The rest of the session was characterised by a mood of ignorance - willful or otherwise. Owen Clay, a partner at law firm Linklaters who advised on the BHS sale, characterised this when he said: "Businessmen do not employ deal lawyers to vet the business acumen of their counterparties."

"We were officially deal counsel. Once someone is chosen to do a deal with, you're brought on by your client to get it done. So that's our job."

Clay did not raise any red flags about Chappell, a former racing driver who has actually been bankrupt at least twice - possibly three times.

It emerged that Arcadia received six bids for BHS. At one point, a panel of five lawyers, consultants, and accountants who advised Arcadia's owner Taveta and BHS' pension trustees was asked by MPs why Retail Acquisitions, the vehicle headed by Dominic Chappell, was chosen as the preferred buyer.

Cue five awkward seconds of silence as each looked to the other, hoping they would take this one. Eventually, they all mumbled that they didn't know why.

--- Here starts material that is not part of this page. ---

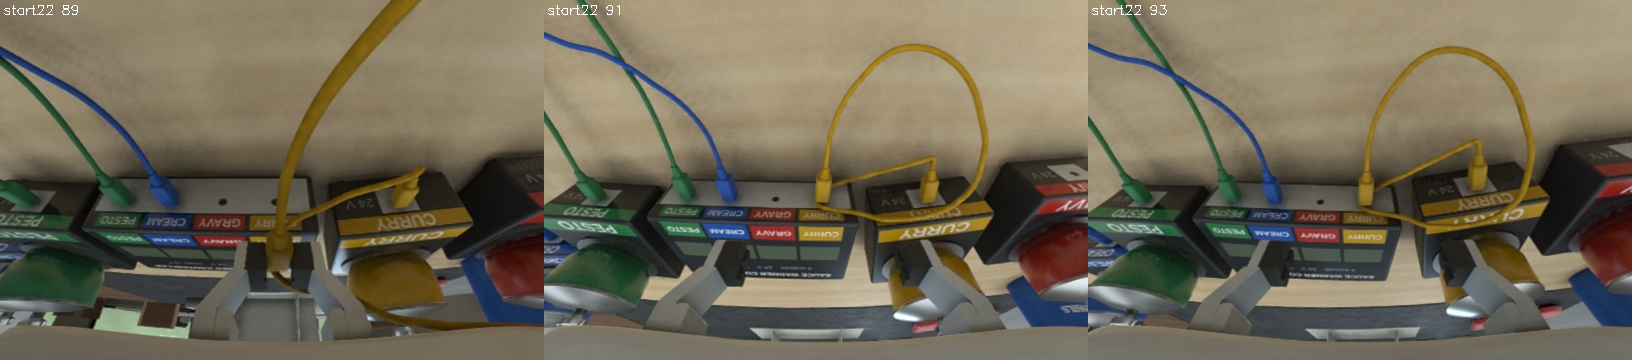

Advisors and lawyers on the deal didn't seem to step back and ask about why a deal was being done and if this deal was necessarily the right one. All simply satisfied their discreet, specific roles in the whole thing.

Neither did the board that sold BHS. Lord Grabiner, the chair of Arcadia's controlling company Taveta Investments, allowed a sub-group of the board to oversee all the sale process. He was unaware of the Retail Acquisitions deal until late March when he formally signed off the sale. At one point he said he still hasn't Googled Dominic Chappell, but has picked up some knowledge of his background from the papers.

Didn't the chair, as head of the board, want to know what was going on? "We're talking about very sophisticated people," Lord Grabiner said of the board sub-committee. Scrutiny does not appear to be high on the agenda in the Arcadia empire.

Other representatives from Arcadia spent the session making excuses as to why the objections - or "observations" to use Gutman's lawyerly language - to the deal were satisfied.

There was a team with retail experience behind Chappell; they only knew about one bankruptcy; Retail Acquisitions had a £120 million line of credit, which showed it was serious; and it had made in-writing promises to safeguard and try and rescue the pension scheme.

The only two witnesses seemed to have seriously raised concerns: Gutman - the unpaid advisor - and KPMG partner David Clarke, who was advising the BHS pension trustees and so wanted to make sure they weren't being screwed.

This is why you hire Goldman Sachs if you're working on a big deal.